Les Lavallois ont vu leur ville glisser vers la modernité : la salle polyvalente, la bibliothèque municipale, les maisons et les places de quartiers, l’aménagement du centre-ville, l’essor du musée d’Art Naïf, ou encore la préservation du patrimoine, avec toujours le souci que « SA » ville, « Notre ville », garde son âme…
Que dire quant à la mise en place de jumelages ? Tout simplement qu’André avait la conscience aiguë de la nécessité d’un véritable rapprochement entre les peuples… Ancré en lui, il y avait un profond et sincère désir du vivre ensemble. Quant au développement associatif et l’Action sociale, c’est peu dire qu’ils furent en permanence au cœur de ses préoccupations.
Un Maire, donc, d’idées, de propositions, de convictions,… et au-delà, un homme à l’écoute, un homme de partage, un homme de dialogue. Une longévité politique n’est pas un hasard. Autour de lui, c’était une équipe.
- Une équipe d’administratifs, d’ingénieurs, d’employés municipaux, attentifs et respectueux. Monsieur le Maire pouvait compter sur eux, ils pouvaient compter sur sa parole.
- Une équipe d’élus, fidèles et solidaires. La porte du bureau de Monsieur le Maire nous était toujours ouverte ; nos projets étaient toujours les bienvenus, nos idées prises en compte, nos difficultés soutenues. Il était de ces hommes qui délèguent en toute confiance tout en gardant le sens de ses responsabilités. Pas de joutes oratoires, pas de discours inutiles, une analyse efficace des dossiers…
- Et puis, il avait cette capacité à susciter l’adhésion des différents protagonistes sur un projet, non sans en avoir mesuré les conséquences. Monsieur le Maire était un homme de raison !
Non, une longévité politique n’est pas un hasard. Que serait-elle sans le soutien de la population ? Quand nous arpentions les rues de Laval, lui vêtu de son légendaire costume de velours noir qu’il portait depuis ses débuts d’édile, j’étais toujours émerveillé par la connaissance qu’il avait de sa ville, de ses artères, de ses maisons… et de ses habitants. Étonné aussi de voir à quel point, ces derniers le connaissaient et l’appréciaient.

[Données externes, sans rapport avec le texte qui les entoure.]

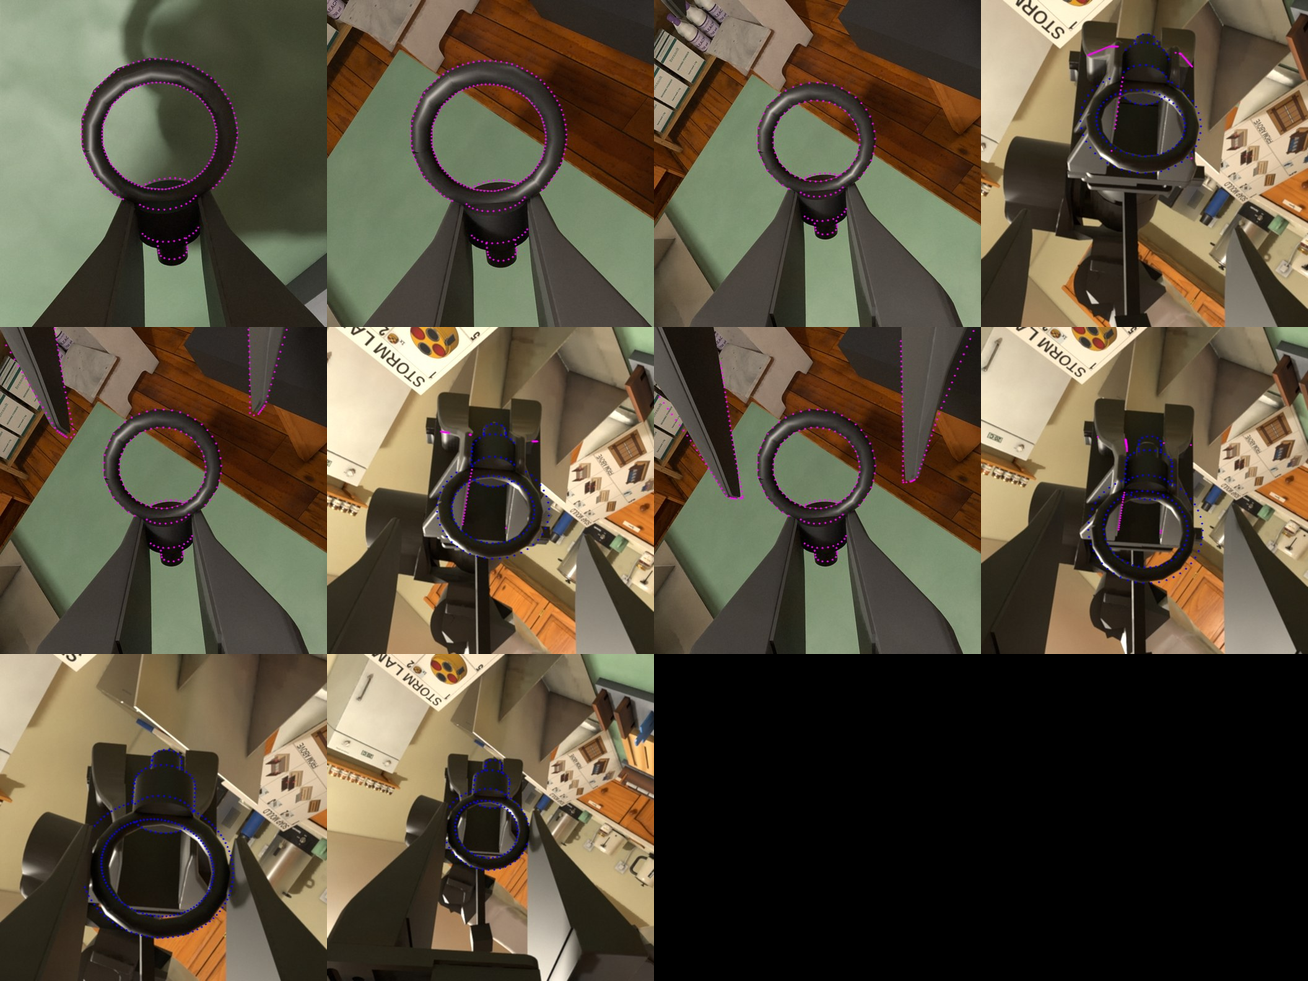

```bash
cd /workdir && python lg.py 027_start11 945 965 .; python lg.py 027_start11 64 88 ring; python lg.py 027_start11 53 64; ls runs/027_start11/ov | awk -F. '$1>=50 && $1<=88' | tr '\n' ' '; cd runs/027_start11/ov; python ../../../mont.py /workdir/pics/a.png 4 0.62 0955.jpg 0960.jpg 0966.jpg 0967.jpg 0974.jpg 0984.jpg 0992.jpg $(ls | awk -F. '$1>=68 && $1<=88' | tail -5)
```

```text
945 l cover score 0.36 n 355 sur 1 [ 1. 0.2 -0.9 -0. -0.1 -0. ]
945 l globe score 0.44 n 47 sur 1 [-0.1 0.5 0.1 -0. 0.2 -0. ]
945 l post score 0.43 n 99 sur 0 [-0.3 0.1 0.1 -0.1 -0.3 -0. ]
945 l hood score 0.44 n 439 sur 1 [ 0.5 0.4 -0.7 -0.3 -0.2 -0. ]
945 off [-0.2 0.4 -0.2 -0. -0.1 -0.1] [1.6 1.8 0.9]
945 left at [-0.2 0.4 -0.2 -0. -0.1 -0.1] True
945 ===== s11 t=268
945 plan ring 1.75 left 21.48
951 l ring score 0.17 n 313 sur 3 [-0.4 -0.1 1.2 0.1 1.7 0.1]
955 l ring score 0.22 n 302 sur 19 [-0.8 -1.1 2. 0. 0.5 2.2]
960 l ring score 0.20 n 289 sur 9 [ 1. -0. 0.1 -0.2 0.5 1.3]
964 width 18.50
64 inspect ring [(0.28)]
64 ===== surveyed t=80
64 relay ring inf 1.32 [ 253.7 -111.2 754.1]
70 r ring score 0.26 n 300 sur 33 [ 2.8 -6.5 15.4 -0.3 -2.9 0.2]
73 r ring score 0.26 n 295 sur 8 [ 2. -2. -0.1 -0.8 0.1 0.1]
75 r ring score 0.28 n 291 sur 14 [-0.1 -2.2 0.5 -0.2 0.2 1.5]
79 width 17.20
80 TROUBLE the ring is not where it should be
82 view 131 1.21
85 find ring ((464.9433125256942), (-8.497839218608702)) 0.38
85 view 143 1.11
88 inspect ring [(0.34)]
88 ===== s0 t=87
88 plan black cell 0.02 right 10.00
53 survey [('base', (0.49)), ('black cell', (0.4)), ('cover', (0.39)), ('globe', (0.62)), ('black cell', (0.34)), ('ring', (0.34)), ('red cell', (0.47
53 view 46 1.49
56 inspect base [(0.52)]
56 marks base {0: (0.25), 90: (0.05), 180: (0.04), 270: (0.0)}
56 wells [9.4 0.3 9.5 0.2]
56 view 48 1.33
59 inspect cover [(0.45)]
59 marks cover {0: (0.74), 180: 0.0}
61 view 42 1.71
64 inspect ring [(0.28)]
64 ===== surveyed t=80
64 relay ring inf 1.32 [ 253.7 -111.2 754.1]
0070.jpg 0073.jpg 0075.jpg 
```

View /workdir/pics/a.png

“Sa longévité politique, pas un hasard”
Certains lui avouaient ne pas voter pour lui. Peu importait. Les conversations se nouaient naturellement, souvent amicalement. Les griefs se muaient en propositions. Certes André Pinçon était natif de Laval, mais cela allait plus loin. Il était tout simplement en osmose avec « Sa » ville.
Non, non… Sa longévité politique n’a pas été un hasard… Il a œuvré par conviction pour la construire : Il sera réélu maire en 1977 pour un deuxième mandat, en 1983 pour un troisième mandat, puis en 1989 pour un quatrième mandat. En 1994, à 63 ans, mission accomplie, il aspire à une retraite politique et personnelle. Il ne souhaite pas se représenter en 1995, il démissionne au profit de Yves Patoux, son adjoint aux finances de l’époque.

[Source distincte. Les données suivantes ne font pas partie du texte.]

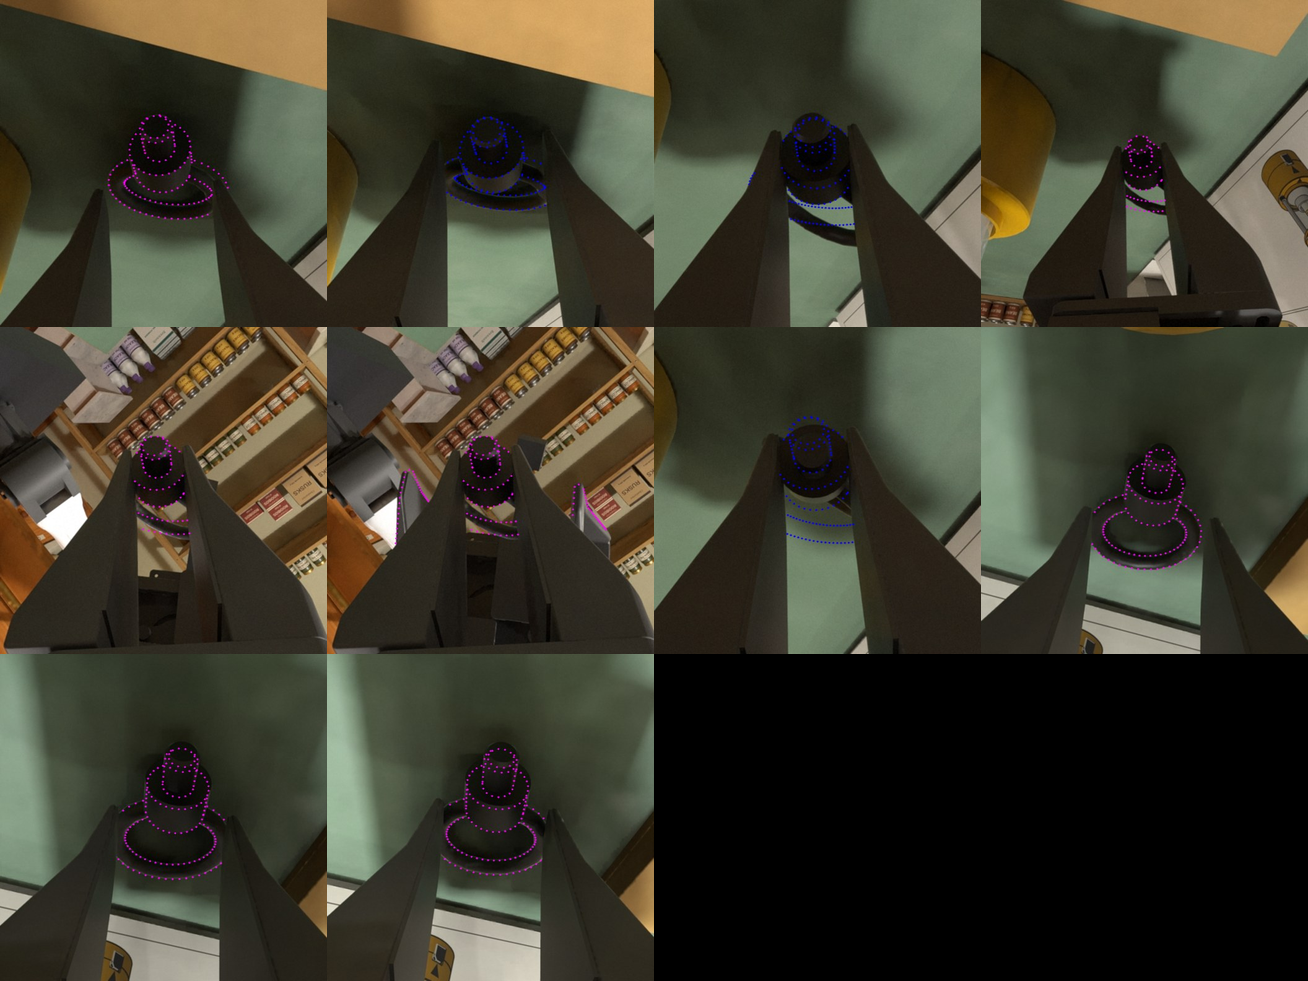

A ce moment de mon propos surgit le souvenir de son ami Michel Rocard en visite à Laval. Les deux hommes s’appréciaient. André aimait ses idées et son charisme ; Michel aimait faire un détour par notre ville,« Afin, de prendre, disait-il, la température de la province ». Ne s’oublie pas non plus la fierté d’André le jour où, au bas des marches de la mairie, il accueillait François Mitterrand, futur président de la République, venu saluer la toute première municipalité socialiste de Laval.
Quant au 10 mai 1981, ce fut pour André un moment de plénitude. Une foule de Lavallois envahit cet hôtel de ville couvrant Monsieur le Maire de propos touchants, chaleureux, enthousiastes, voire dithyrambiques. L’André intime, lui, rayonnait : il mesurait à cet instant son parcours personnel et la valeur de son propre engagement…
Les instants de victoire ne s’oublient pas ! Quels qu’ils soient ! Je vous en rapporte le plus émouvant : Nous étions une petite dizaine de militants, amis fidèles et intimes dans le bureau du Maire, ce soir des élections législatives de 1986. Les paroles de chacun étaient mesurées, l’angoisse était palpable, l’attente lourde, André assis à son bureau, était figé, silencieux… Yvonnick se tenait derrière lui, le visage grave, anxieux… Le téléphone sonne. C’est la Préfecture. André met le haut-parleur. Je me souviendrai toujours des premiers mots respectueux du Préfet Ohrel : « Bonsoir, Monsieur le Député-maire…. » Au doute et à l’angoisse succédèrent, alors, l’émotion, la fierté et les embrassades…
“Le temps des copains”
Il me faut, ici, associer à cet hommage Yvonnick… être l’épouse d’un homme politique, ce n’est pas une sinécure… C’est s’habituer à l’absence de l’autre ; c’est jongler avec la vie professionnelle et la vie familiale, parfois en sacrifier des pans. C’est être à la fois discrète et présente dans les coups durs, dans les combats, dans les moments de doute. C’est accepter beaucoup, c’est vivre dans le monde des perpétuelles concessions. Et sans son large soutien, sans sa complice compréhension, sans sa positive implication, André n’aurait pas été le Maire qu’il a été…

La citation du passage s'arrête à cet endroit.